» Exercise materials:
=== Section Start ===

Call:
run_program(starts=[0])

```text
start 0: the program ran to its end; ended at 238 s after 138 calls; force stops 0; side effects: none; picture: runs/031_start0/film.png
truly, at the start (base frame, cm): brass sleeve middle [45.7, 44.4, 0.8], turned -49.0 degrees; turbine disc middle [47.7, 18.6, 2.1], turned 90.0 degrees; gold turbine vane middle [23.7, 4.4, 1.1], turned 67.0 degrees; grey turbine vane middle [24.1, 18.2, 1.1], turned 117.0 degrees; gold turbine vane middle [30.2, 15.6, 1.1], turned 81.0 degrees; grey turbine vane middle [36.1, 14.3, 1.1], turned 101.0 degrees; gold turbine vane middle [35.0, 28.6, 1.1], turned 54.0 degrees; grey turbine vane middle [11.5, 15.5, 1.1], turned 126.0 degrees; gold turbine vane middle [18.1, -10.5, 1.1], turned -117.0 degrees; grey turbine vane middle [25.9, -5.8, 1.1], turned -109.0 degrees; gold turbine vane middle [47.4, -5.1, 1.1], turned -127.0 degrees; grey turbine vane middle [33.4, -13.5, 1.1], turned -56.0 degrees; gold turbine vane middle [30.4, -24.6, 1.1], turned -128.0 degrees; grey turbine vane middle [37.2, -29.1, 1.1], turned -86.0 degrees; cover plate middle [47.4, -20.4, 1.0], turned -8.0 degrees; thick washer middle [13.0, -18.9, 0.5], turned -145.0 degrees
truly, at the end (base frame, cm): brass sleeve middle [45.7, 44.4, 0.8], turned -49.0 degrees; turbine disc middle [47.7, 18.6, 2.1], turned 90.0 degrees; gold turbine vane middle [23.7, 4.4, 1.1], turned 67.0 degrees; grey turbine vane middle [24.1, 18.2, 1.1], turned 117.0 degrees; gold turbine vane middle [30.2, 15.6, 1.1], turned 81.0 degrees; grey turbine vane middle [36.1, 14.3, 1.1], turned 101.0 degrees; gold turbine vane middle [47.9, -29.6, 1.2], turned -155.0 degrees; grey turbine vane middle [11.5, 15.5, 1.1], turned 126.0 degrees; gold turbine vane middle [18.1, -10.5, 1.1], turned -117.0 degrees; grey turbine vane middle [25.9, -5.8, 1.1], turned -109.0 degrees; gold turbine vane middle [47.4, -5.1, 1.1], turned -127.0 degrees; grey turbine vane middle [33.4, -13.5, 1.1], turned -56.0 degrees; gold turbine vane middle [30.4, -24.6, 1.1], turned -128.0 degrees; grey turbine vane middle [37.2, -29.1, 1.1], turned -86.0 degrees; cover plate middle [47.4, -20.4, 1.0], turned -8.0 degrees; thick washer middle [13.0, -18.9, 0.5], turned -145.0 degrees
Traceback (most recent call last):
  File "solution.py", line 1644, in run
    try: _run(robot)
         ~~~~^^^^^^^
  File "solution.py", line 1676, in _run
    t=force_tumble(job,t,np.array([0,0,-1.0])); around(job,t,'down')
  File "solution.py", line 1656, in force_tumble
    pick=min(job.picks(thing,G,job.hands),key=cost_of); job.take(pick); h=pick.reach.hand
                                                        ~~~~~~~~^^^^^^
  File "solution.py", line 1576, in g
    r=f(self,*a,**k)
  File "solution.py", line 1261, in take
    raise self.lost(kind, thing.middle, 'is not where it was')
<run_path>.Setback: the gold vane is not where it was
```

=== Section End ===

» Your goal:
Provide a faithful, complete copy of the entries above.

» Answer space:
Call:
run_program(starts=[0])

```text
start 0: the program ran to its end; ended at 238 s after 138 calls; force stops 0; side effects: none; picture: runs/031_start0/film.png
truly, at the start (base frame, cm): brass sleeve middle [45.7, 44.4, 0.8], turned -49.0 degrees; turbine disc middle [47.7, 18.6, 2.1], turned 90.0 degrees; gold turbine vane middle [23.7, 4.4, 1.1], turned 67.0 degrees; grey turbine vane middle [24.1, 18.2, 1.1], turned 117.0 degrees; gold turbine vane middle [30.2, 15.6, 1.1], turned 81.0 degrees; grey turbine vane middle [36.1, 14.3, 1.1], turned 101.0 degrees; gold turbine vane middle [35.0, 28.6, 1.1], turned 54.0 degrees; grey turbine vane middle [11.5, 15.5, 1.1], turned 126.0 degrees; gold turbine vane middle [18.1, -10.5, 1.1], turned -117.0 degrees; grey turbine vane middle [25.9, -5.8, 1.1], turned -109.0 degrees; gold turbine vane middle [47.4, -5.1, 1.1], turned -127.0 degrees; grey turbine vane middle [33.4, -13.5, 1.1], turned -56.0 degrees; gold turbine vane middle [30.4, -24.6, 1.1], turned -128.0 degrees; grey turbine vane middle [37.2, -29.1, 1.1], turned -86.0 degrees; cover plate middle [47.4, -20.4, 1.0], turned -8.0 degrees; thick washer middle [13.0, -18.9, 0.5], turned -145.0 degrees
truly, at the end (base frame, cm): brass sleeve middle [45.7, 44.4, 0.8], turned -49.0 degrees; turbine disc middle [47.7, 18.6, 2.1], turned 90.0 degrees; gold turbine vane middle [23.7, 4.4, 1.1], turned 67.0 degrees; grey turbine vane middle [24.1, 18.2, 1.1], turned 117.0 degrees; gold turbine vane middle [30.2, 15.6, 1.1], turned 81.0 degrees; grey turbine vane middle [36.1, 14.3, 1.1], turned 101.0 degrees; gold turbine vane middle [47.9, -29.6, 1.2], turned -155.0 degrees; grey turbine vane middle [11.5, 15.5, 1.1], turned 126.0 degrees; gold turbine vane middle [18.1, -10.5, 1.1], turned -117.0 degrees; grey turbine vane middle [25.9, -5.8, 1.1], turned -109.0 degrees; gold turbine vane middle [47.4, -5.1, 1.1], turned -127.0 degrees; grey turbine vane middle [33.4, -13.5, 1.1], turned -56.0 degrees; gold turbine vane middle [30.4, -24.6, 1.1], turned -128.0 degrees; grey turbine vane middle [37.2, -29.1, 1.1], turned -86.0 degrees; cover plate middle [47.4, -20.4, 1.0], turned -8.0 degrees; thick washer middle [13.0, -18.9, 0.5], turned -145.0 degrees
Traceback (most recent call last):
  File "solution.py", line 1644, in run
    try: _run(robot)
         ~~~~^^^^^^^
  File "solution.py", line 1676, in _run
    t=force_tumble(job,t,np.array([0,0,-1.0])); around(job,t,'down')
  File "solution.py", line 1656, in force_tumble
    pick=min(job.picks(thing,G,job.hands),key=cost_of); job.take(pick); h=pick.reach.hand
                                                        ~~~~~~~~^^^^^^
  File "solution.py", line 1576, in g
    r=f(self,*a,**k)
  File "solution.py", line 1261, in take
    raise self.lost(kind, thing.middle, 'is not where it was')
<run_path>.Setback: the gold vane is not where it was
```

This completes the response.